Sei's twin-turbo consensus combines optimistic block processing (processing transactions before full consensus finalization) with intelligent block propagation to achieve 390ms finality — among the fastest finality times of any EVM-compatible chain. For trading applications where latency determines execution quality, Sei's sub-400ms finality allows limit order books to function competitively against centralized exchange matching engines. The combination of Cosmos SDK foundations (IBC connectivity) and full EVM compatibility makes Sei accessible to both the Cosmos and Ethereum developer ecosystems simultaneously.

Sei's native order book module provides a built-in on-chain order book infrastructure that applications can use without building custom matching logic — reducing development complexity for DEX builders and enabling more sophisticated order types than AMM models support. Sei's architecture is specifically optimized for financial primitives: order matching, margin calculations, and settlement operations are first-class protocol features rather than bolt-on smart contract implementations. SEI trades on Coinbase, Binance, Bybit, and OKX. Use our crypto tools for SEI analysis and our DennTech blog for Sei network updates.

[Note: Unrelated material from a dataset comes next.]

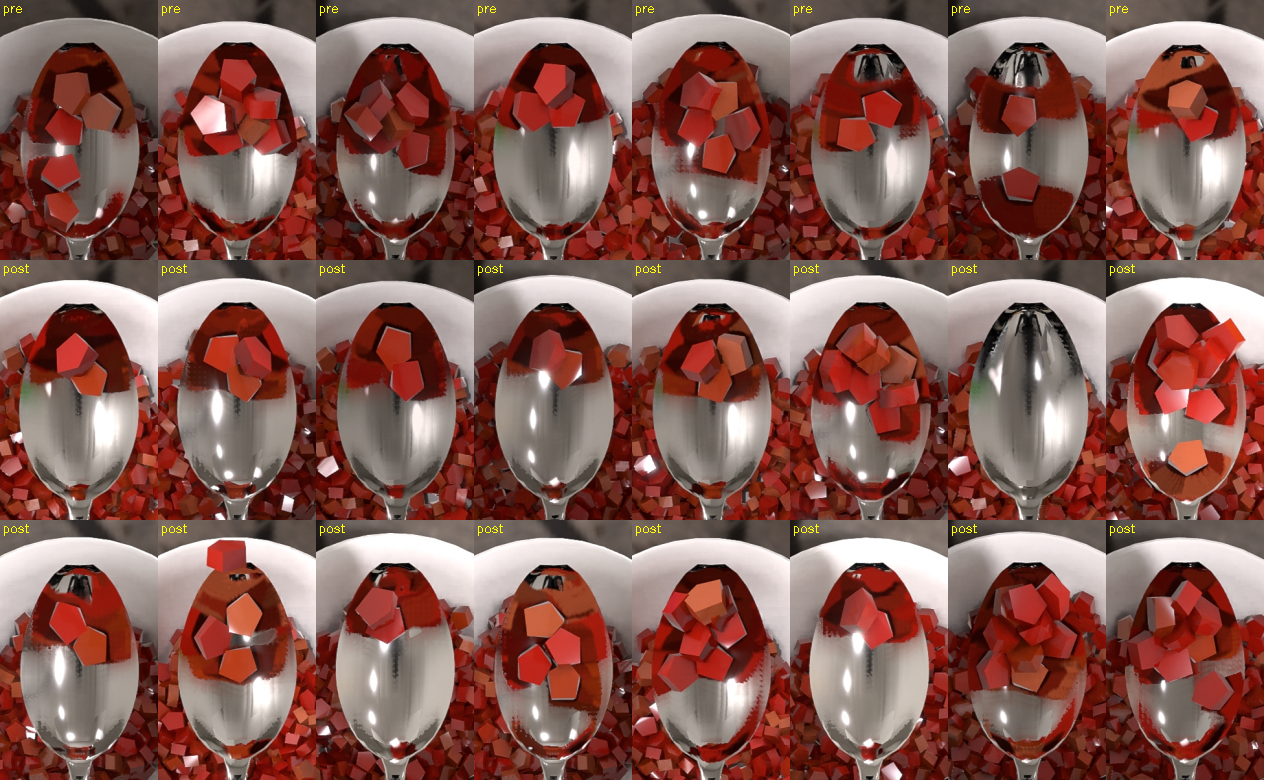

Sei's EVM compatibility layer (SeiEVM) maintains full state isolation between the EVM environment and Sei's native CosmWasm environment while allowing tokens to move between them through a bridge — developers can deploy Solidity contracts on SeiEVM using MetaMask and standard Ethereum tooling while benefiting from Sei's parallelized execution and twin-turbo consensus speed. This dual-VM architecture allows Sei to attract both Cosmos ecosystem developers building with CosmWasm and Ethereum developers deploying existing Solidity contracts, providing a migration path for protocols from both ecosystems without requiring rewrites. The combination of EVM compatibility, native order book infrastructure, sub-400ms finality, and IBC connectivity makes Sei uniquely positioned for financial applications that require both Ethereum ecosystem compatibility and performance levels that standard EVM chains cannot achieve.